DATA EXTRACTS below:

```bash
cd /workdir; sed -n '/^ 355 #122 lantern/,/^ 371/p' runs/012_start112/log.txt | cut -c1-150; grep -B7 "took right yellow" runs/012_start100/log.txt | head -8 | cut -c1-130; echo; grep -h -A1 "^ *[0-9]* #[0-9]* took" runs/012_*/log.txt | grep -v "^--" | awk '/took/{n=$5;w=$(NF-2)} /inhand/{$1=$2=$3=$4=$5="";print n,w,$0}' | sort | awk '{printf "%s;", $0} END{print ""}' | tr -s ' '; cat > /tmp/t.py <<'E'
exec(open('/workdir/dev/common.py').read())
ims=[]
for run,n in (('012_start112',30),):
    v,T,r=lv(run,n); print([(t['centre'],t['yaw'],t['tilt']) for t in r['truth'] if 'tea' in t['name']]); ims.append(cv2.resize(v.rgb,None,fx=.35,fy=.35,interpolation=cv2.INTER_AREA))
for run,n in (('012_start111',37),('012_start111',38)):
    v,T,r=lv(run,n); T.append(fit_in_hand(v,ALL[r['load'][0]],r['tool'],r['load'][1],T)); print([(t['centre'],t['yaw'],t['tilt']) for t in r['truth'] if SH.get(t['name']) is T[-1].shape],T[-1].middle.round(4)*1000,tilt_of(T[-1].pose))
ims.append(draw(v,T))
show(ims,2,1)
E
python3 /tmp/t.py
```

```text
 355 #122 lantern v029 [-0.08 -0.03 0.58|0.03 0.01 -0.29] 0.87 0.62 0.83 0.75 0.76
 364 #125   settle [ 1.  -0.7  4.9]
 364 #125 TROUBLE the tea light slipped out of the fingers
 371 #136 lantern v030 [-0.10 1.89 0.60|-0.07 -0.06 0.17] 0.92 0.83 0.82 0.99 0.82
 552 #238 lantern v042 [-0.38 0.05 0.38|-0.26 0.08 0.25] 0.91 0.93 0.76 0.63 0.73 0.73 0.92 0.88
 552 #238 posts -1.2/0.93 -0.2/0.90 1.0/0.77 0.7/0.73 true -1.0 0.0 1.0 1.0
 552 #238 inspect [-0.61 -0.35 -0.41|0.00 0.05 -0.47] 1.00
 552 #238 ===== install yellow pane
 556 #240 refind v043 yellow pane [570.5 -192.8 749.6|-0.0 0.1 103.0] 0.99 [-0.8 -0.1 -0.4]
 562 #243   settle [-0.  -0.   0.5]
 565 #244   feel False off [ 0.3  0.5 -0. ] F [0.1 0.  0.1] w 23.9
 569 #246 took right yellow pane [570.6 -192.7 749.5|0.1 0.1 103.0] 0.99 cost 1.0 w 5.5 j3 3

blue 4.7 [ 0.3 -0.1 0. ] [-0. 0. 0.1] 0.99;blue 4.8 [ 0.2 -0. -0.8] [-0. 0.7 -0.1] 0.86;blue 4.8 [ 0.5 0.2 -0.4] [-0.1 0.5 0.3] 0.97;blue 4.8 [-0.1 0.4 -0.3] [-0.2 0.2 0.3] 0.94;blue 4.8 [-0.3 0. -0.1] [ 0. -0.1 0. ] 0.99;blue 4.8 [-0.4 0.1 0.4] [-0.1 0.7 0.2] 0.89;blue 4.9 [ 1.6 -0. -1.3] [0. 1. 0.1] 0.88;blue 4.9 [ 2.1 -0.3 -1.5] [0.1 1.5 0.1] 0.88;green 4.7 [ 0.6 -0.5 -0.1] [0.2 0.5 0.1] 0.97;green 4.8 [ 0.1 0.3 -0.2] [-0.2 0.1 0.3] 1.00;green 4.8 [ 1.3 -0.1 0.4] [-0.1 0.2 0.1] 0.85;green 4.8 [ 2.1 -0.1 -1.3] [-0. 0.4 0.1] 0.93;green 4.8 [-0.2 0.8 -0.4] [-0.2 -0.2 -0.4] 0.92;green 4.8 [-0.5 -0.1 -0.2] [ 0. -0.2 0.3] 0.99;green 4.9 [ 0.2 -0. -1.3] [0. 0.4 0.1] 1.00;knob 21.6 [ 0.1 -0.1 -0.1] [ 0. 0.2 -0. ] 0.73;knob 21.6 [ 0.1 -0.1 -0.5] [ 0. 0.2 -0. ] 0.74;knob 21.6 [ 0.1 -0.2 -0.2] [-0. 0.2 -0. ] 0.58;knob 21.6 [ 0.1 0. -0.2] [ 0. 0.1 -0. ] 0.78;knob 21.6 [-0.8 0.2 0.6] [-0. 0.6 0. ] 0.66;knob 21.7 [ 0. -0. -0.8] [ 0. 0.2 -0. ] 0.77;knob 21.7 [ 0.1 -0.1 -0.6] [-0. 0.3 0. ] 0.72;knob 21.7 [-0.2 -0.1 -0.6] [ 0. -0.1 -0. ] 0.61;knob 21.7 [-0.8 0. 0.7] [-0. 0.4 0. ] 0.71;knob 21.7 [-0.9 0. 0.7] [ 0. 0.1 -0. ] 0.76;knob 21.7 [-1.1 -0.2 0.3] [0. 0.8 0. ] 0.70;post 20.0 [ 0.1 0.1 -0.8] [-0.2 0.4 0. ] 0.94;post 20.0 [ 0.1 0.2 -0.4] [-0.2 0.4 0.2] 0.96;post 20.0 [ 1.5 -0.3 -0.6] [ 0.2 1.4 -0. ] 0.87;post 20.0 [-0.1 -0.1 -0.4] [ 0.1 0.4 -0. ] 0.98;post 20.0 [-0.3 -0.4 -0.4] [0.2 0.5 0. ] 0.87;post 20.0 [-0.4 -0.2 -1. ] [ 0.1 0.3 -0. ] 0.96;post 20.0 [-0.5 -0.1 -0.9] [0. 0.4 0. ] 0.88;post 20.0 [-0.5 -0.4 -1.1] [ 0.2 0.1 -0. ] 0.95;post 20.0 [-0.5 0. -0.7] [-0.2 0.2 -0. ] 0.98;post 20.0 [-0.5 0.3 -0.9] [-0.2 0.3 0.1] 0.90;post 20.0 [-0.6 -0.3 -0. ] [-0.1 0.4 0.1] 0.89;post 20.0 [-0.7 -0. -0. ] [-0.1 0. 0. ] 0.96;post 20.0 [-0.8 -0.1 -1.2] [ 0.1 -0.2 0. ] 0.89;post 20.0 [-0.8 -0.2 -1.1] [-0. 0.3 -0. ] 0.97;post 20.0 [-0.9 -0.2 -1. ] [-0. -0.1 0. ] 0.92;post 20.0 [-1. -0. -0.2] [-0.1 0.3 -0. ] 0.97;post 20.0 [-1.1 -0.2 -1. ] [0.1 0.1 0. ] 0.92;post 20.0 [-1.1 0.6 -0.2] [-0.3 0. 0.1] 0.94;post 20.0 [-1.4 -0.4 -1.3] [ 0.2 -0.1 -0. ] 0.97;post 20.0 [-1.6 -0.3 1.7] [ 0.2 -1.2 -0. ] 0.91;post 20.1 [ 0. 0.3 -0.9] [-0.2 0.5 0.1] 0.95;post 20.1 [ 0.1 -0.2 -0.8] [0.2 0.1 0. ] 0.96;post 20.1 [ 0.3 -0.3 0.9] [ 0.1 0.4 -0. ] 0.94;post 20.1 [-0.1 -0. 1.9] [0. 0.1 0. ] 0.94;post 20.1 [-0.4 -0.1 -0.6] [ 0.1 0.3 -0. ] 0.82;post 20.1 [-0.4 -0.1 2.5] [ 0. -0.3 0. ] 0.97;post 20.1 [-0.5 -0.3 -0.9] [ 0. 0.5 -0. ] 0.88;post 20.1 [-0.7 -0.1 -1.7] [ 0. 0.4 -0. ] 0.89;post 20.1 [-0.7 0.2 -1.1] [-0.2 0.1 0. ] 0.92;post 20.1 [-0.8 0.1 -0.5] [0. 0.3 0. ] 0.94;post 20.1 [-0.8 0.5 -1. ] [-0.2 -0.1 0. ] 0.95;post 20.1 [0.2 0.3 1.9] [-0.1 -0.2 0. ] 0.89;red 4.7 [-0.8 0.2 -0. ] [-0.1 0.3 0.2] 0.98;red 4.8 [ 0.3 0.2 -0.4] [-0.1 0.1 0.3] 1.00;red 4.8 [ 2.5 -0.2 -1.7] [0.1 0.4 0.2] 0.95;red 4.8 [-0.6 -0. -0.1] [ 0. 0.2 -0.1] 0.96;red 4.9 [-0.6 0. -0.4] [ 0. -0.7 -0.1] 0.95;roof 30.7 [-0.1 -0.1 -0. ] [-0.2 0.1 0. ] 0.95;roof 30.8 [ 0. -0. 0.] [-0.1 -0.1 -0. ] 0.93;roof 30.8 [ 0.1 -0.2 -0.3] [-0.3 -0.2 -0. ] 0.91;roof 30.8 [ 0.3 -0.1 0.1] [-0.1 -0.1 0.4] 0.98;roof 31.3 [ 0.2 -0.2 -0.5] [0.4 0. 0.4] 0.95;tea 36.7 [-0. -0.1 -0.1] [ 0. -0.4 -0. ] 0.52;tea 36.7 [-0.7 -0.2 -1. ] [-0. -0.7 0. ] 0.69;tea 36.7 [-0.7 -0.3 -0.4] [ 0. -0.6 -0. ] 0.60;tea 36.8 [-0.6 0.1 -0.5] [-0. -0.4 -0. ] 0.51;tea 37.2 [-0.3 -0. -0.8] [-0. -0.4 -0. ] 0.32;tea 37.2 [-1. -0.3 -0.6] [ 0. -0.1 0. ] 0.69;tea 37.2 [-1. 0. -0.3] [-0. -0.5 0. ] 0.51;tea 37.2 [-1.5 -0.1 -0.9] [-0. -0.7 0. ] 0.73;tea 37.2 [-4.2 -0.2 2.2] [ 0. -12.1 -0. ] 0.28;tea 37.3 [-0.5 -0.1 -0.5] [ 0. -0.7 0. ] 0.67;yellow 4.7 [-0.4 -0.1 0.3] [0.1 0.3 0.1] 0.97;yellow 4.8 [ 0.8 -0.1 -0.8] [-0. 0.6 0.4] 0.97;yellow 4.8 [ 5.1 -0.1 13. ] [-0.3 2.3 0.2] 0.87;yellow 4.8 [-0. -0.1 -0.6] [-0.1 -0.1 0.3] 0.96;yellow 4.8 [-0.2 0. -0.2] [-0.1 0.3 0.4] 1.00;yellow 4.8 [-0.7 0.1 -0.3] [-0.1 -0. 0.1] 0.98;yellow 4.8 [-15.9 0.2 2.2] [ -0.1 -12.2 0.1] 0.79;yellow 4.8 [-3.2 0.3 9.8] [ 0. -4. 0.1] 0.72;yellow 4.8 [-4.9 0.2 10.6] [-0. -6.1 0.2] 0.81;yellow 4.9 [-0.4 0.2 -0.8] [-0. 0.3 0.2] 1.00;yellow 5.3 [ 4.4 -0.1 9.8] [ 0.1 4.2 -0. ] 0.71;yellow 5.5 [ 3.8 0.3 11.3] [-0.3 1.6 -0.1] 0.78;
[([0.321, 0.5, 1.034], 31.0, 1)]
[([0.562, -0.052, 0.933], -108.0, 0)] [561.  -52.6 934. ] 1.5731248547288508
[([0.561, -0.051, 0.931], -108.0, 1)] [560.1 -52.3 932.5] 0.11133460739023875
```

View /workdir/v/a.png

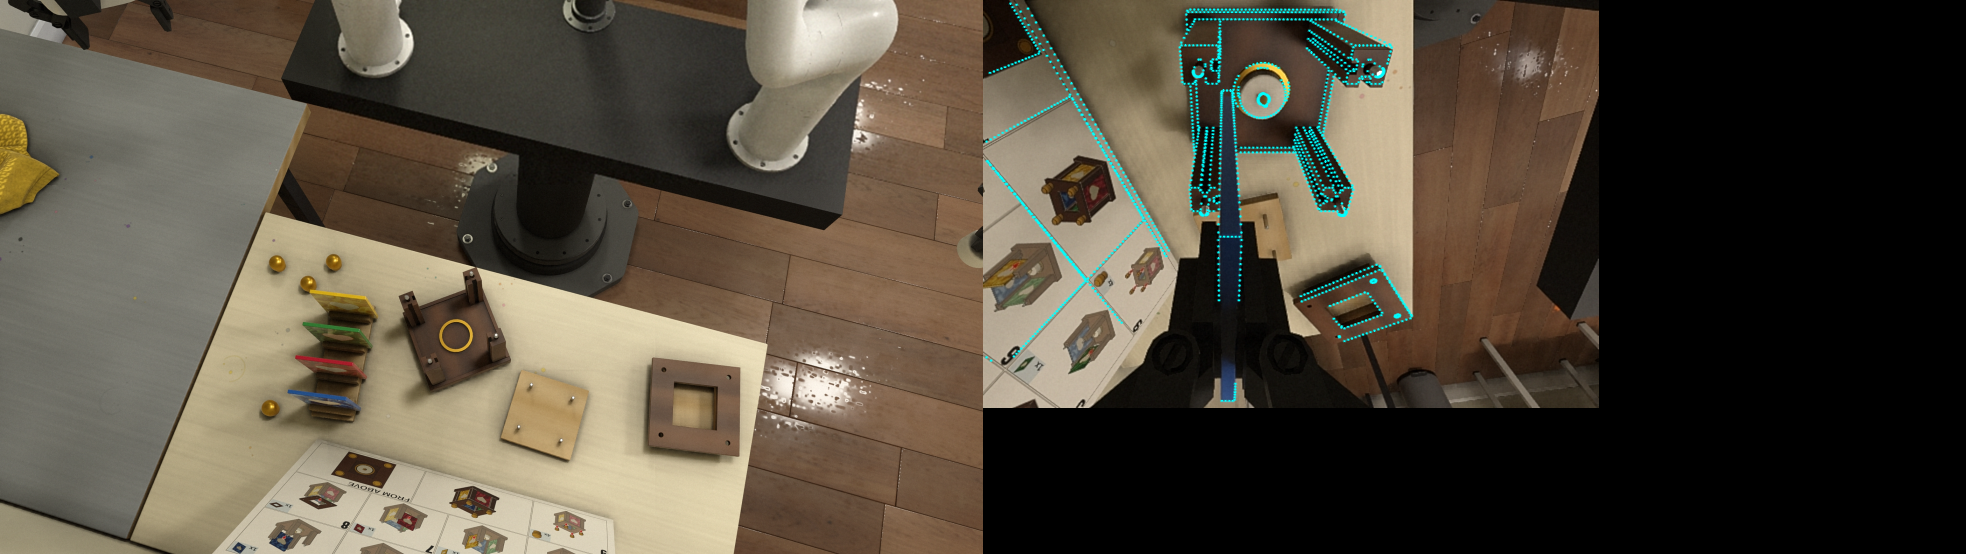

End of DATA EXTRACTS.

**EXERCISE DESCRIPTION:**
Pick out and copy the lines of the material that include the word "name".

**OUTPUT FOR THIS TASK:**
    v,T,r=lv(run,n); print([(t['centre'],t['yaw'],t['tilt']) for t in r['truth'] if 'tea' in t['name']]); ims.append(cv2.resize(v.rgb,None,fx=.35,fy=.35,interpolation=cv2.INTER_AREA))
    v,T,r=lv(run,n); T.append(fit_in_hand(v,ALL[r['load'][0]],r['tool'],r['load'][1],T)); print([(t['centre'],t['yaw'],t['tilt']) for t in r['truth'] if SH.get(t['name']) is T[-1].shape],T[-1].middle.round(4)*1000,tilt_of(T[-1].pose))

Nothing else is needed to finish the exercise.